Historical population
| Census | Pop. | Note | %± |
| 1910 | 349 |  | — |
| 1920 | 404 |  | 15.8% |
| 1930 | 336 |  | −16.8% |
| 1940 | 405 |  | 20.5% |
| 1950 | 354 |  | −12.6% |
| 1960 | 473 |  | 33.6% |
| 1970 | 383 |  | −19.0% |
| 1980 | 428 |  | 11.7% |
| 1990 | 374 |  | −12.6% |
| 2000 | 360 |  | −3.7% |
| 2010 | 328 |  | −8.9% |
| 2020 | 335 |  | 2.1% |
| 2019 (est.) | 320 |  | −2.4% |
U.S. Decennial Census

===2010 census===
As of the census of 2010, there were 328 people, 151 households, and 100 families residing in the city. The population density was 683.3 PD/sqmi. There were 178 housing units at an average density of 370.8 /sqmi. The racial makeup of the city was 98.2% White, 0.6% Native American, and 1.2% from two or more races. Hispanic or Latino of any race were 0.3% of the population.
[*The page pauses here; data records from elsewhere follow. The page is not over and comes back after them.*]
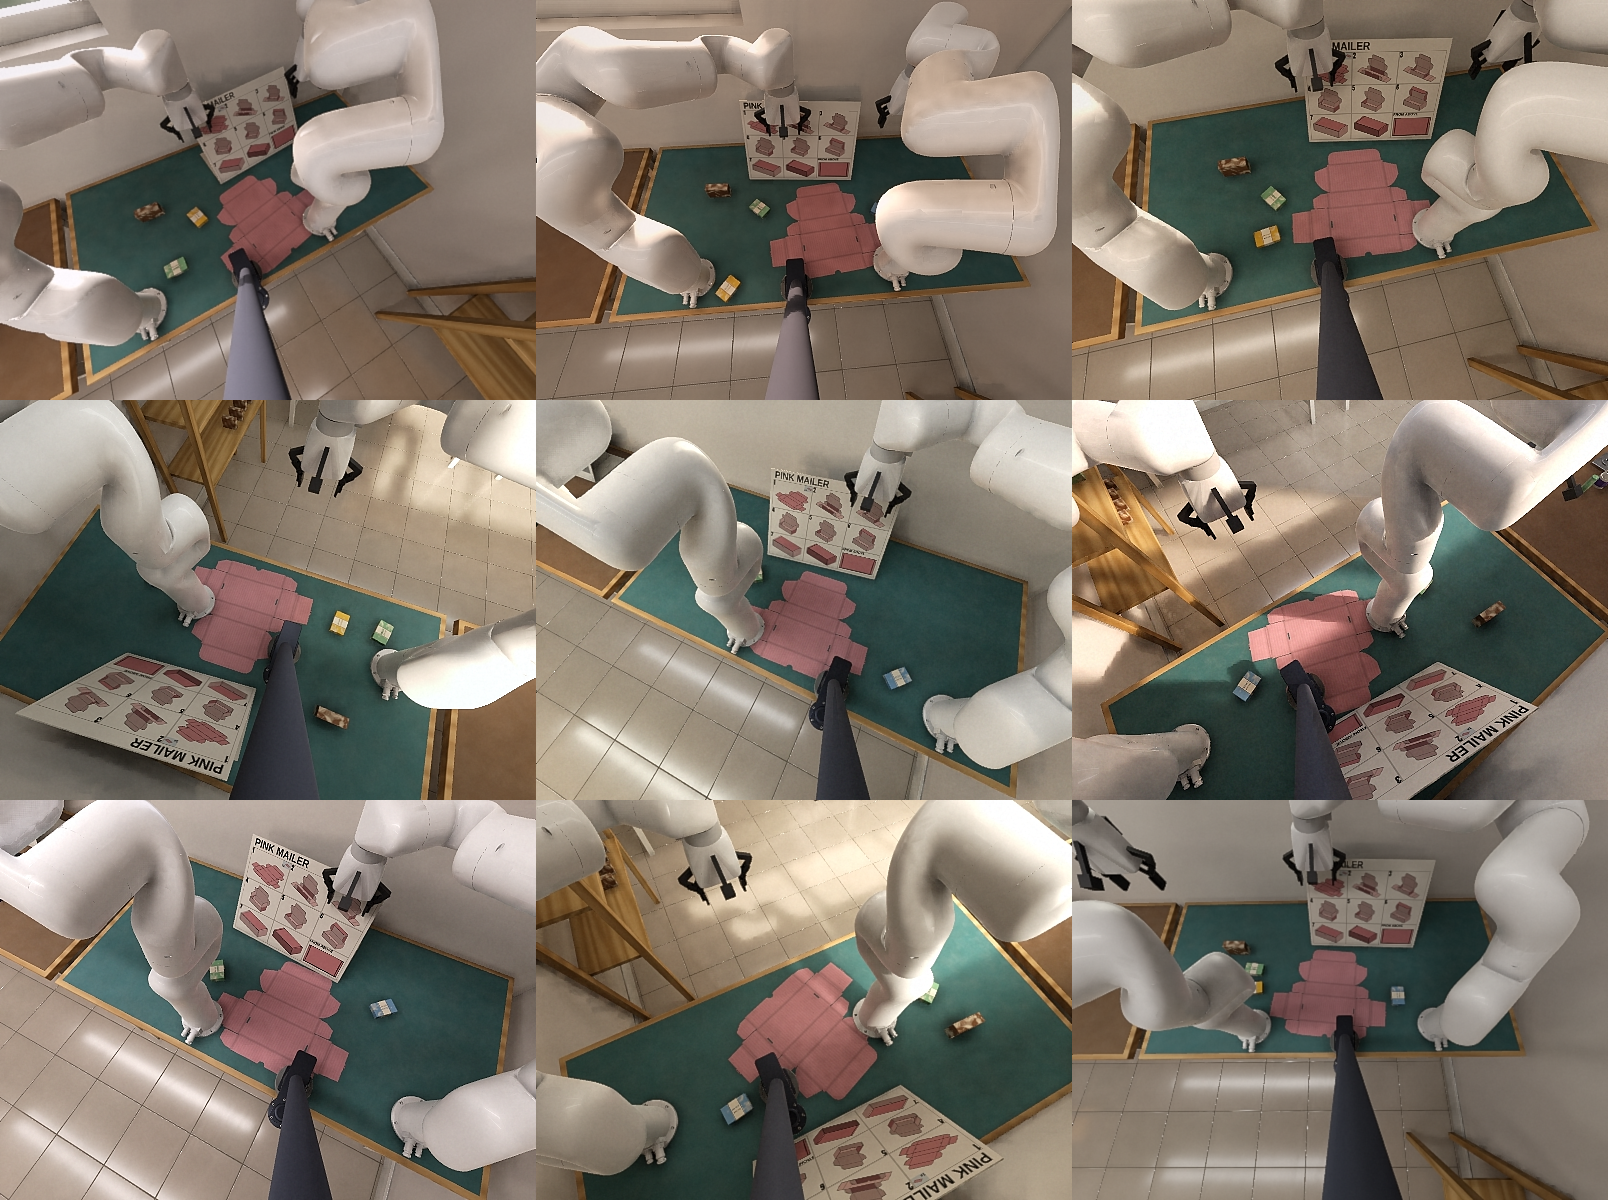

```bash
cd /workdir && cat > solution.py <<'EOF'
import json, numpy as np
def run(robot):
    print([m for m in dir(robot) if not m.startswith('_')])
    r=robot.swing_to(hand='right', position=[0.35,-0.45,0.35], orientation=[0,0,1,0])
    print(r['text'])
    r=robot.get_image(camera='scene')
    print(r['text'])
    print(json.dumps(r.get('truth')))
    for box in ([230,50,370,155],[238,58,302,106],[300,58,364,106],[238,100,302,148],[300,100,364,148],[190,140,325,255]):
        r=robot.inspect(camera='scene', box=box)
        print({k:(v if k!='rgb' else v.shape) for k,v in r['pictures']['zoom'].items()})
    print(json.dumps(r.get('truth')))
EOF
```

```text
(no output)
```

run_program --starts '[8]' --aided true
There were 151 households, of which 25.2% had children under the age of 18 living with them, 52.3% were married couples living together, 8.6% had a female householder with no husband present, 5.3% had a male householder with no wife present, and 33.8% were non-families. 33.1% of all households were made up of individuals, and 14.5% had someone living alone who was 65 years of age or older. The average household size was 2.17 and the average family size was 2.68.

The median age in the city was 47.1 years. 21.6% of residents were under the age of 18; 5.9% were between the ages of 18 and 24; 20.2% were from 25 to 44; 29.5% were from 45 to 64; and 22.9% were 65 years of age or older. The gender makeup of the city was 50.0% male and 50.0% female.

===2000 census===
As of the census of 2000, there were 360 people, 152 households, and 100 families residing in the city. The population density was 1,270.6 PD/sqmi. There were 173 housing units at an average density of 610.6 /sqmi. The racial makeup of the city was 98.33% White, 0.28% Native American, 0.83% from other races, and 0.56% from two or more races.

There were 152 households, out of which 24.3% had children under the age of 18 living with them, 55.9% were married couples living together, 7.9% had a female householder with no husband present, and 33.6% were non-families. 30.9% of all households were made up of individuals, and 13.8% had someone living alone who was 65 years of age or older. The average household size was 2.37 and the average family size was 2.97.

In the city, the population was spread out, with 24.2% under the age of 18, 5.6% from 18 to 24, 20.3% from 25 to 44, 28.3% from 45 to 64, and 21.7% who were 65 years of age or older. The median age was 45 years. For every 100 females, there were 96.7 males. For every 100 females age 18 and over, there were 85.7 males.

The median income for a household in the city was $22,386, and the median income for a family was $31,111. Males had a median income of $25,000 versus $15,000 for females. The per capita income for the city was $14,475. About 7.8% of families and 10.9% of the population were below the poverty line, including 12.9% of those under age 18 and 7.0% of those age 65 or over.

==Notable people==
- Herman Welker, former US Senator for Idaho

==Transportation==

===Highways===
- - US 95
- - SH-71
The city is served by U.S. Highway 95, connecting to Council and New Meadows to the north and Weiser and Payette to the south. State Highway 71 heads northwest from Cambridge to the Brownlee Dam on the Snake River.

==Education==
It is in the Cambridge Joint School District 432.

Washington County is in the area (but not the taxing region) of the College of Western Idaho, which has its main campus in Nampa.